Ее подобрал на пустынном участке шоссе, километрах в ста от Москвы, один из "дальнобойщиков" – водителей тяжелых трейлеров*[25]. Скорее всего, он толком и не разглядел, кого подхватил. А присмотреться стоило.
Она была одета в коротенький шелковый халат и легкую мужскую куртку, которая была ей явно велика.
Только в кабине оценив приобретение, "дальнобойщик" счел нужным подбросить ее до ближайшего поста и сдать от греха подальше на руки гаишникам.
Симптомы все те же, что и у "ньюс-бокса": провалы в памяти, крайнее физическое и нервное истощение.
Я заехал в контору и первым делом узнал у Катерпиллера, что она выписывала.
"Коммерсант", "Куранты", "Независимую".
Что ж, обойма вполне в ее характере.
– Только это?
– Кажется, еще что-то... Да, "Известия". Это имеет какое-то значение?
Возможно, возможно... "Известия" – вечерняя газета, ее просматривают на сон грядущий.
– Да-да, она всегда перед сном читала. Кажется, "Известия".
Занятное, наверное, зрелище: она читает, Катерпиллер ерзает под одеялом и где-то в районе пятой полосы раскаляется настолько, что начинает дымиться.
Ее обнаружили, настолько мне известно, в странном наряде: шелковый халат – не та одежда, в которой выходят перед сном подышать воздухом. Значит, она спустилась за газетой, и наш персонаж поджидал ее в подъезде.
– Там есть где спрятаться?
Он прищурился, припоминая.
– Пожалуй... Да, у лифта маленькая ниша.
– А куртка?
– Что куртка?
– Болоньевая коричневая куртка. Фасон начала восьмидесятых годов. Теперь в таких ходят на дачах. Это твоя куртка?
– Нет. И у нее такой не было. Точно.
Мы знаем пока чертовски мало. Он покашливает – впрочем, это детали, не существенно. Существенно вот что: он знает людей из фирмы и знает неплохо. Знать их привычки – это уже полдела. Борис Минеевич имеет привычку прогуливаться по вечерам с собачкой – он ждет его во дворе. Виктория перед сном спускается за вечерней газетой – он караулит ее в подъезде.
– Ты увольнял кого-нибудь из конторы в последнее время? Выгонял? Вышибал на все четыре стороны?
– Нет. Ничего такого.
– Он имеет какое-то отношение к вашим делам. Или имел. Значит, в ваших делах что-то не так.
– У нас все чисто! – снисходительно улыбнулся Катерпиллер. – Безупречно!
– Это ты в налоговой инспекции станешь рассказывать... Чтоб в ваших делах, да все чисто – так не бывает.
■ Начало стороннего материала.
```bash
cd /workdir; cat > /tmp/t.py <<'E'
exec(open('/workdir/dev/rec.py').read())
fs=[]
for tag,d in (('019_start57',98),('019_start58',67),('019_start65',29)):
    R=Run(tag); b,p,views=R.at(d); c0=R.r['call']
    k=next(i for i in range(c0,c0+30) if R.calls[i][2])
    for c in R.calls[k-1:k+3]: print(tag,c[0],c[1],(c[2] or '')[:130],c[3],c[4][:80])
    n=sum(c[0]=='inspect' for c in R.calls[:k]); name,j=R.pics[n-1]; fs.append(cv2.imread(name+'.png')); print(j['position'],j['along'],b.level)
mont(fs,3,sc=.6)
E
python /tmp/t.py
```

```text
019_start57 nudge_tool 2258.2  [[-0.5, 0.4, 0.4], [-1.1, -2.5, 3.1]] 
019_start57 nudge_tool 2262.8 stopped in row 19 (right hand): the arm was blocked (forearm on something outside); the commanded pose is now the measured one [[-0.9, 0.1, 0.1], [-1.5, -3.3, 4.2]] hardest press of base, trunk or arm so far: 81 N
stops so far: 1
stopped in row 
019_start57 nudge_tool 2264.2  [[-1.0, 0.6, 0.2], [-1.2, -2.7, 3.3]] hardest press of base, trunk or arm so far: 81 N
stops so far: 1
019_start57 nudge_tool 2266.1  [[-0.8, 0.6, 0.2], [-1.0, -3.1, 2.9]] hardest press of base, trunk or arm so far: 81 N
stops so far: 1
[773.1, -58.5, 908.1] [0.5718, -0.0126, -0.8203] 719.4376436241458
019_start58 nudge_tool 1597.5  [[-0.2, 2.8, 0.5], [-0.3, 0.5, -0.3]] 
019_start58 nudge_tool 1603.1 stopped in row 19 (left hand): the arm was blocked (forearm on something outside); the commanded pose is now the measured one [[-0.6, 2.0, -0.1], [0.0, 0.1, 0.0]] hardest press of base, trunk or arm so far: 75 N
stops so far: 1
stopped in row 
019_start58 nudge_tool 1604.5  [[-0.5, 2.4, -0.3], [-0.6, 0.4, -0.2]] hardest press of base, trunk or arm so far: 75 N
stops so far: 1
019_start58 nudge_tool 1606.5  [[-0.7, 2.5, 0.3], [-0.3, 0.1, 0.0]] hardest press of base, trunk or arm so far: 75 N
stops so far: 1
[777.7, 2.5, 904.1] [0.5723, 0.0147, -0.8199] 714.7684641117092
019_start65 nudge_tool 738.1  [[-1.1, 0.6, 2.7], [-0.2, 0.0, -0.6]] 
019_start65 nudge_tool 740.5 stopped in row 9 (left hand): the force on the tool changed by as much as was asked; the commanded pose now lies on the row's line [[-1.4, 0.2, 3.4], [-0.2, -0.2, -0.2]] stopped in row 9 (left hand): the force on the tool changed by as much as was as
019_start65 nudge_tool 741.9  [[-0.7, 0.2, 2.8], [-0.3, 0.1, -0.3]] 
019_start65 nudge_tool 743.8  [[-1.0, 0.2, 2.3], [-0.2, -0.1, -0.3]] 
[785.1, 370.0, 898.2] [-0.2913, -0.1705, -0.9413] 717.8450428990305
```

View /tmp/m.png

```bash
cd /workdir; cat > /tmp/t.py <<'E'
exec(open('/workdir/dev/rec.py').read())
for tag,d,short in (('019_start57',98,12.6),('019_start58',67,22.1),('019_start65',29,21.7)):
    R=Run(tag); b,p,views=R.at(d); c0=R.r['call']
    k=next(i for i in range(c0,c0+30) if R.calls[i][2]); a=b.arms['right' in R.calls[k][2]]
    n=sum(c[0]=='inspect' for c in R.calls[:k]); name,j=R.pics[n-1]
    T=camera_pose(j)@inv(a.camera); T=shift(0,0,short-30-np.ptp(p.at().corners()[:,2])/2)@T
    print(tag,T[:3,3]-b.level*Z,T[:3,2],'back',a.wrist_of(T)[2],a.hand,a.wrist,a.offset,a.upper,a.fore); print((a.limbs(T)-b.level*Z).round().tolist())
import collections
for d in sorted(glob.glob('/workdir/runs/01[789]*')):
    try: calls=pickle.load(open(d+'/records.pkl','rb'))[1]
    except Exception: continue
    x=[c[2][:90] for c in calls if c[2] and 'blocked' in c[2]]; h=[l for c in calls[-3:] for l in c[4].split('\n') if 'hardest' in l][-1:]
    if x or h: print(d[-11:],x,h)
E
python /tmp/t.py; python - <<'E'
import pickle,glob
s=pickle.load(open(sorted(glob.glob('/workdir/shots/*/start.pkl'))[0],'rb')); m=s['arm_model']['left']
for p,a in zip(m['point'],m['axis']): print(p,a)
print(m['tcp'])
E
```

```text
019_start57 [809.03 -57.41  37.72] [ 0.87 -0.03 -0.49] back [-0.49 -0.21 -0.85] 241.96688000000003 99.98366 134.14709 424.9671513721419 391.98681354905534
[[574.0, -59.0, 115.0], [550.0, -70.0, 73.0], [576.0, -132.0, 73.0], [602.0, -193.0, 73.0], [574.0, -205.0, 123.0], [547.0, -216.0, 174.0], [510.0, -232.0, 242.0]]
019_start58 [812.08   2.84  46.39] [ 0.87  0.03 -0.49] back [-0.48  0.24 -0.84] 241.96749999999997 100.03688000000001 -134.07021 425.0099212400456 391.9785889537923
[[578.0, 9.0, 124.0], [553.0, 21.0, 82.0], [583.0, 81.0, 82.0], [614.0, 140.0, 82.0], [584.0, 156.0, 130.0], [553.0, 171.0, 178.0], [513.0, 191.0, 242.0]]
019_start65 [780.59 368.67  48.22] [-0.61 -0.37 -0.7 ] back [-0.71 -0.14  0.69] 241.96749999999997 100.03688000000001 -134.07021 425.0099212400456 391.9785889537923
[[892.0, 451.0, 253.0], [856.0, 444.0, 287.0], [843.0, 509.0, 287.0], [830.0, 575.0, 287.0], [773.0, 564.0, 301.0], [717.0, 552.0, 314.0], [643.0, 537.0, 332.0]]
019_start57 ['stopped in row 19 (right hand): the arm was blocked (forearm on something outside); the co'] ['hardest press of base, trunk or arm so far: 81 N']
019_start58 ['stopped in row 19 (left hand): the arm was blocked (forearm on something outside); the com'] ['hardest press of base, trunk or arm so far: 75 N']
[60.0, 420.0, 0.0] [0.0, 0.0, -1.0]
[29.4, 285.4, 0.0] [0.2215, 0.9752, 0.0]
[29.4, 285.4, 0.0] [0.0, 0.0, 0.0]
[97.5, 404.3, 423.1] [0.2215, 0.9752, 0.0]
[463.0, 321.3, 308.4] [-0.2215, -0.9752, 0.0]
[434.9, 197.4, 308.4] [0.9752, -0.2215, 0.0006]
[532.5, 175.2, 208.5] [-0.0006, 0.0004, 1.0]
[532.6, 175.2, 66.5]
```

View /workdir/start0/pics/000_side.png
– Я в том смысле, что все в рамках нормы. Все до последней запятой.
– Выходит, не все. В той голубой папке, что приносила Виктория, я ничего не нашел, никаких зацепок – в коммерции ни черта не смыслю. Зато смыслишь ты. Вспоминай, вспоминай... Кого-то вы сильно нагрели. Раскинь мозгами, вспомни. Наш воображаемый герой вас знает – это бесспорно. Равно как и то, что он душевнобольной... Ладно, пока, я заеду к ней в больницу... Кто-то из ваших у нее уже был?